Überreichung des Preises an Garance Le Caisne durch Dr. Ulrich Maly in Beisein von Jurymitglied Dani Karavan
Hinter dem Decknamen Caesar verbirgt sich ein ehemaliger syrischer Militärfotograf, der in den Jahren 2011 bis 2013 zigtausende Fotos von in der Haft Ermordeter aus den Gefängnissen des syrischen Regimes schmuggelte. Darunter befinden sich rund 28.000 Aufnahmen von mehr als 6.000 Gefangenen – geschundene, verhungerte, mit Wunden übersäte, von Folter gezeichnete Körper. Angetrieben von dem Ziel, die Weltgemeinschaft über die begangenen Verbrechen gegen die Menschlichkeit zu informieren und die Verantwortlichen zur Rechenschaft zu ziehen, hat Caesar die Fotos kopiert und unter höchstem persönlichen Risiko mit der Hilfe mutiger Freunde außer Landes gebracht.
Die Preisverleihung im Nürnberger Opernhaus war trotz des Wahlsonntages sehr gut besucht.

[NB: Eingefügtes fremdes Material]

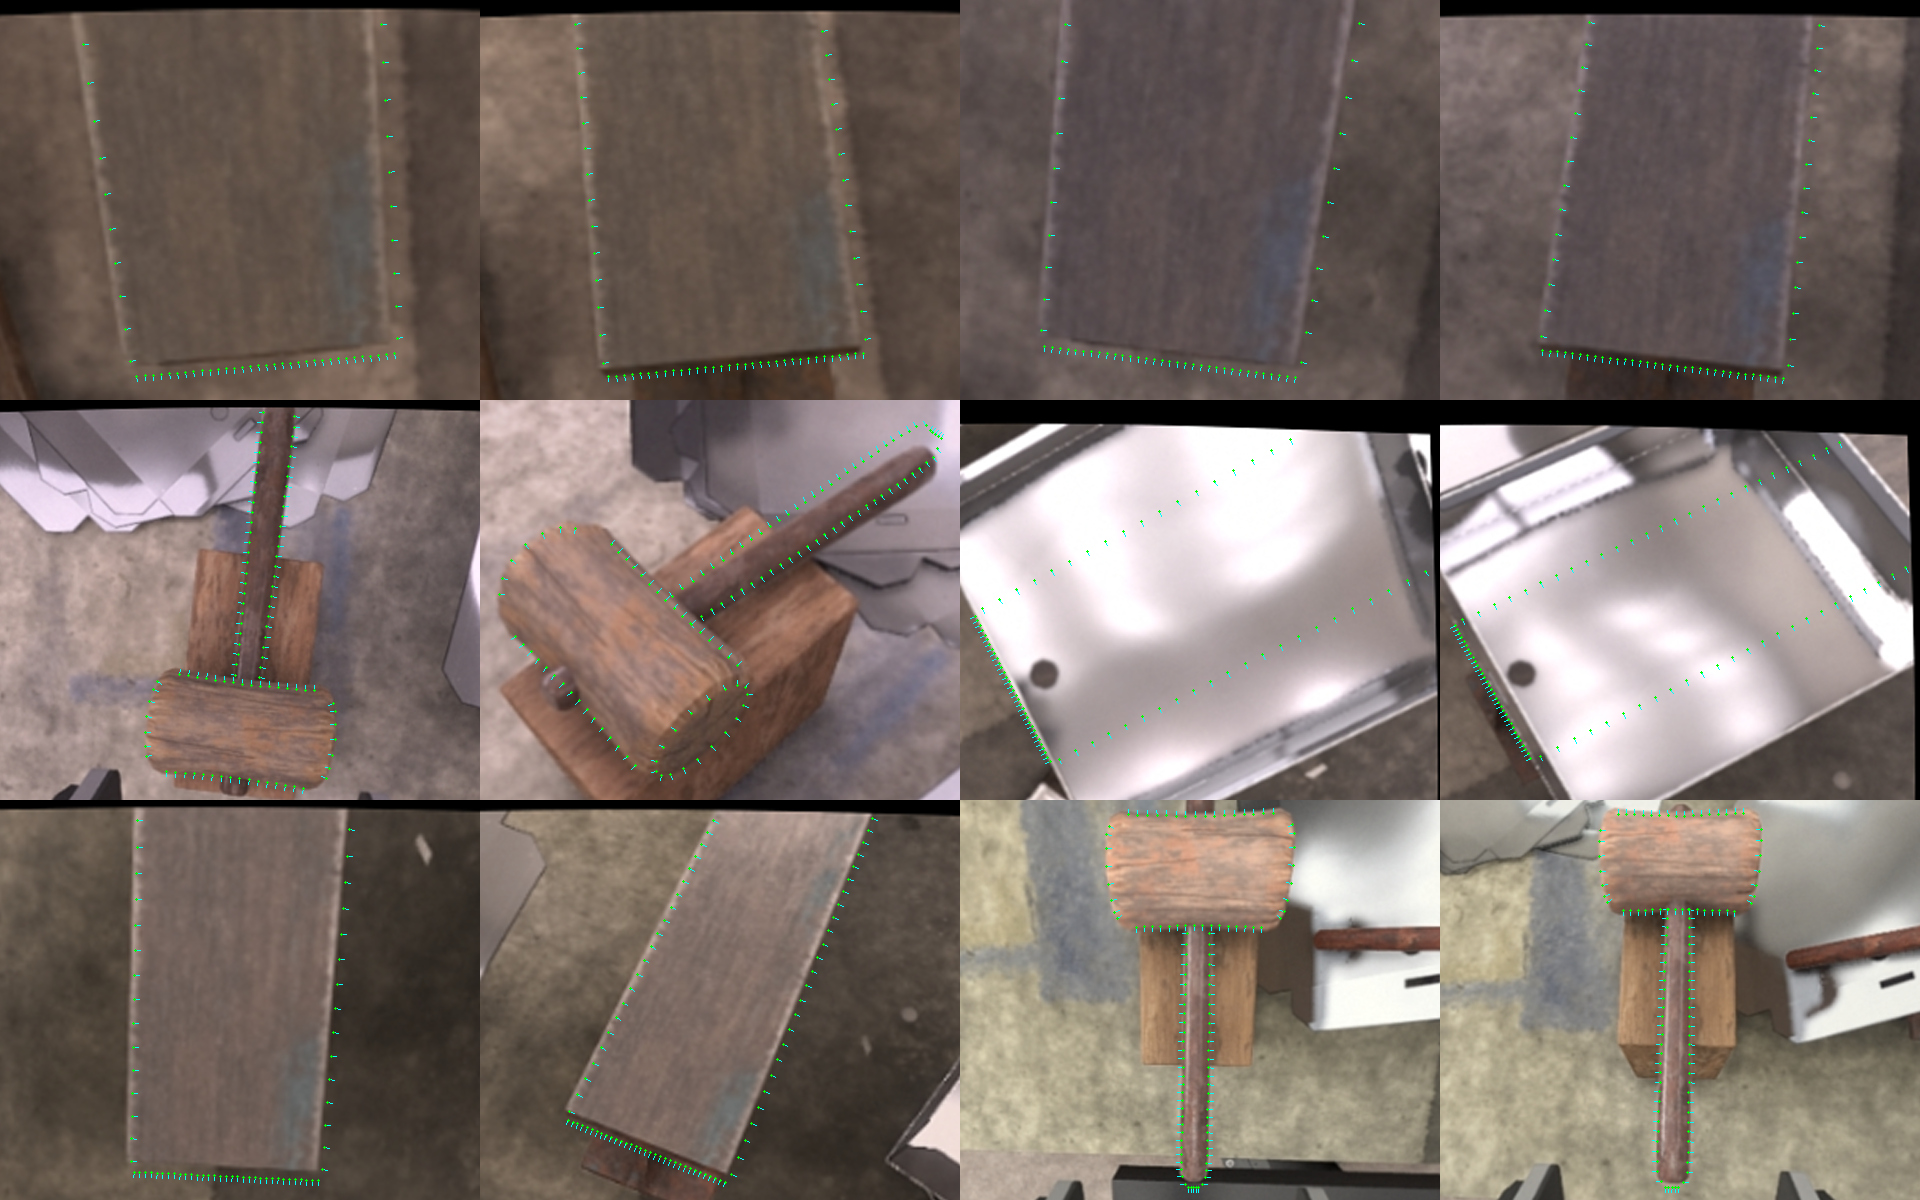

Neben der musikalischen Untermalung durch die Staatsphilharmonie Nürnberg unter Leitung von GMD Marcus Bosch wurden während des Festaktes auch einige der von Caesar angefertigten Fotografien in eindrücklicher Weise präsentiert. Die Entscheidung diesbezüglich war im Vorfeld umfangreich diskutiert worden, da die Aufnahmen in schockierender Offenheit die Brutalität und Grausamkeit dokumentieren, die in syrischen Gefängnissen noch immer herrschen. Die Entscheidung zur Präsentation der Bilder kann aus Sicht des NMRZ nur begrüßt werden, da Caesar hohe Risiken auf sich nahm, um genau diese grausamen Verhältnisse vor Augen zu führen.
Feierliche Preisverleihung im Nürnberger Opernhaus
Eingerahmt und begleitet wurde die Veranstaltung durch Grußworte von Dr. Ulrich Maly (Oberbürgermeister der Stadt Nürnberg), Barbara Lochbihler (Vizepräsidentin des EP Menschenrechtsausschusses), Kenneth Roth (Direktor von Human Rights Watch) und Dani Karavan (Mitglied der Jury als Künstler und Schöpfer der Straße der Menschenrechte in Nürnberg).
Auch die stellvertretende Preisträgerin, Garance Le Caisne, schilderte ihre Arbeit und die Arbeit Caesars in einer berührenden Rede.
Als Laudator sprach Stephen Rapp, ehemaliger Chefankläger am Internationalen Strafgerichtshof für Ruanda und am Sondergerichtshof für Sierra Leone, der sich derzeit für die Strafverfolgung syrischer Kriegsverbrechen stark macht und hierbei in engem Kontakt zu Caesar steht.
Im Anschluss an die Preisverleihung fand traditionsgemäß in der Straße der Menschenrechte und am Kornmarkt die Friedenstafel statt, bei der auch in diesem Jahr im Rahmen eines gemeinsamen Mahls ein Zeichen für Frieden, Toleranz und die Menschenrechte gesetzt wurde. Zahlreiche Gäste und Passanten, aber auch Jurymitglieder und Politiker nahmen an den zur Verfügung gestellten Tischen in entspannter und zwangloser Atmosphäre Platz und genossen bei angenehmem Wetter und guten Gesprächen die Veranstaltung.
Eindrücke von der diesjährigen Friedenstafel
An Informationsständen boten sowohl das NMRZ als auch andere NGOs Raum für Rückfragen und informierten sowohl im Gespräch als auch mit Hilfe von Broschüren über ihre engagierte Arbeit.
Auch Laudator Stephen Rapp stand für Gespräche bereit, in denen er sich sehr offen und ausführlich Zeit für Rückfragen aller Art nahm. Im Gespräch mit Vertretern des NMRZ berichtete er über seine persönlichen Erfahrungen mit Caesar und äußerte sich optimistisch hinsichtlich der Einleitung eines Klageverfahrens gegen Syrien in Deutschland, da Deutschland zu den wenigen Ländern der Welt gehöre, in denen nach dem Grundsatz der reinen universellen Zuständigkeit Staatsanwaltschaft und Gerichte die Verfolgung und Verurteilung internationaler Verbrechen auch ohne direkten Bezug zum eigenen Land aufnehmen können.
Als symbolischer Abschluss der Veranstaltung stiegen hunderte Luftballons über der Straße der Menschenrechte auf.